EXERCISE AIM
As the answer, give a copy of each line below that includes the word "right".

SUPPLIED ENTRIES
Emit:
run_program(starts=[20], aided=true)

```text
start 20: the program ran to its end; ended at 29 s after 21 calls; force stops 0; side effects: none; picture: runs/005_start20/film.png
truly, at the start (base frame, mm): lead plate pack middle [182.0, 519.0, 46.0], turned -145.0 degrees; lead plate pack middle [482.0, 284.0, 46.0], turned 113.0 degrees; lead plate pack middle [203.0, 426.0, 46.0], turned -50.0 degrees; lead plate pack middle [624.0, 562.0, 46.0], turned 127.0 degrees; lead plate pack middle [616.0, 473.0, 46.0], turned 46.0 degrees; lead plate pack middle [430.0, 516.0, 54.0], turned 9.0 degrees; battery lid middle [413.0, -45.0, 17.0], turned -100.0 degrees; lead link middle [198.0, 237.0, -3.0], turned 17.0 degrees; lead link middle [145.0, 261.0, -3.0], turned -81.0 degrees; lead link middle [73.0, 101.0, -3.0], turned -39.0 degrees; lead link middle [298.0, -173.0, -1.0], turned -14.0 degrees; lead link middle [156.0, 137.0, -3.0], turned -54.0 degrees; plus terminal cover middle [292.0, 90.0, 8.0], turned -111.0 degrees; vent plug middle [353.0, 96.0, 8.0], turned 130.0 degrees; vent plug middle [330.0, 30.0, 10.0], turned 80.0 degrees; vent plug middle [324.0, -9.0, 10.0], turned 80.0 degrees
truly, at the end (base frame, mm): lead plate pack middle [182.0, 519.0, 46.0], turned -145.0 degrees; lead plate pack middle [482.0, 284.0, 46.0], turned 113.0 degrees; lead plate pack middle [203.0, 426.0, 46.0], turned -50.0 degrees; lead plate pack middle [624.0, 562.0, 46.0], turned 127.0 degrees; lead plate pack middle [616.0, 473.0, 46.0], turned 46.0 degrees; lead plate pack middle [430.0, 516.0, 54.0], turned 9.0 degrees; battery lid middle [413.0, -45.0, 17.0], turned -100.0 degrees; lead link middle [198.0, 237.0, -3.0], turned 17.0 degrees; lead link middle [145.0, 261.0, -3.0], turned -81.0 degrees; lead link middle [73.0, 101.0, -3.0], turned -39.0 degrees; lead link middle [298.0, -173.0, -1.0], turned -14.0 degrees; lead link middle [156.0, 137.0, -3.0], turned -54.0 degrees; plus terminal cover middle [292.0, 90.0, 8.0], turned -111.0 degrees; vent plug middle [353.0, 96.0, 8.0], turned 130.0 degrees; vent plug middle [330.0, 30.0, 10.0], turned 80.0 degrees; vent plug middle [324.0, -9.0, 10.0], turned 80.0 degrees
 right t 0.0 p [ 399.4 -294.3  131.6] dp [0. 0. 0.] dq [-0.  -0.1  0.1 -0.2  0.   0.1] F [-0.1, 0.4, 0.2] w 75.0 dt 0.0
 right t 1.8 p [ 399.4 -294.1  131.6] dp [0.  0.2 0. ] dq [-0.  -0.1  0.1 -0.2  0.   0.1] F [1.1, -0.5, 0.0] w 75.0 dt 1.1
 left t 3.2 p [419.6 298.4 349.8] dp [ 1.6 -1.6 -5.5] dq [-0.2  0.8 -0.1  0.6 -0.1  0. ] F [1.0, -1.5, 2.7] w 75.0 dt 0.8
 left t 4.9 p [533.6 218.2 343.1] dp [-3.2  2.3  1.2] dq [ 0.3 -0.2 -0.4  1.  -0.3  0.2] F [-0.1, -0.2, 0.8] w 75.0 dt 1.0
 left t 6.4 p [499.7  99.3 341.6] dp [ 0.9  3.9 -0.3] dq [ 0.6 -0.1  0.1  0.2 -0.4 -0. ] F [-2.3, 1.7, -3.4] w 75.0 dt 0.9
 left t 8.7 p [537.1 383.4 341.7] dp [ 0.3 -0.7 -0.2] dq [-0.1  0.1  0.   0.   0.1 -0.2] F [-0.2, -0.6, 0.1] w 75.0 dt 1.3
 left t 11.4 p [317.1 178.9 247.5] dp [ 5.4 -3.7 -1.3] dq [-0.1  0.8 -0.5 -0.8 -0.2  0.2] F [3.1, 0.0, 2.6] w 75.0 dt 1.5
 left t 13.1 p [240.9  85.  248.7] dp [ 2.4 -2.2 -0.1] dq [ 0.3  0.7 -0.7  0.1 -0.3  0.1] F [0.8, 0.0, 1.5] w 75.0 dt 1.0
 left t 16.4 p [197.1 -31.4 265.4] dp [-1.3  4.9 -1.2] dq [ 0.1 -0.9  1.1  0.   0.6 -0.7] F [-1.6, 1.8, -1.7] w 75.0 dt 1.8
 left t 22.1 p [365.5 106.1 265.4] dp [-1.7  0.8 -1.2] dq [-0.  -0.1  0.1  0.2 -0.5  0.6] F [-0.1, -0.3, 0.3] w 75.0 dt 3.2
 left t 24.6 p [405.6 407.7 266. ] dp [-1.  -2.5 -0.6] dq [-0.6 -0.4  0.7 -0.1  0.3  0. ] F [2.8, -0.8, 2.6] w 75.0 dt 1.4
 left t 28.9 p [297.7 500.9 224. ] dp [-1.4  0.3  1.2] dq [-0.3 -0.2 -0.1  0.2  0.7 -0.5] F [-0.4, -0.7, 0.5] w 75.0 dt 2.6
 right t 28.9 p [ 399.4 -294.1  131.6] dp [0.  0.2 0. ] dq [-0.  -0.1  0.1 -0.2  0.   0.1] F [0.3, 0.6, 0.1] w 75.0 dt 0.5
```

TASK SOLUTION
 right t 0.0 p [ 399.4 -294.3  131.6] dp [0. 0. 0.] dq [-0.  -0.1  0.1 -0.2  0.   0.1] F [-0.1, 0.4, 0.2] w 75.0 dt 0.0
 right t 1.8 p [ 399.4 -294.1  131.6] dp [0.  0.2 0. ] dq [-0.  -0.1  0.1 -0.2  0.   0.1] F [1.1, -0.5, 0.0] w 75.0 dt 1.1
 right t 28.9 p [ 399.4 -294.1  131.6] dp [0.  0.2 0. ] dq [-0.  -0.1  0.1 -0.2  0.   0.1] F [0.3, 0.6, 0.1] w 75.0 dt 0.5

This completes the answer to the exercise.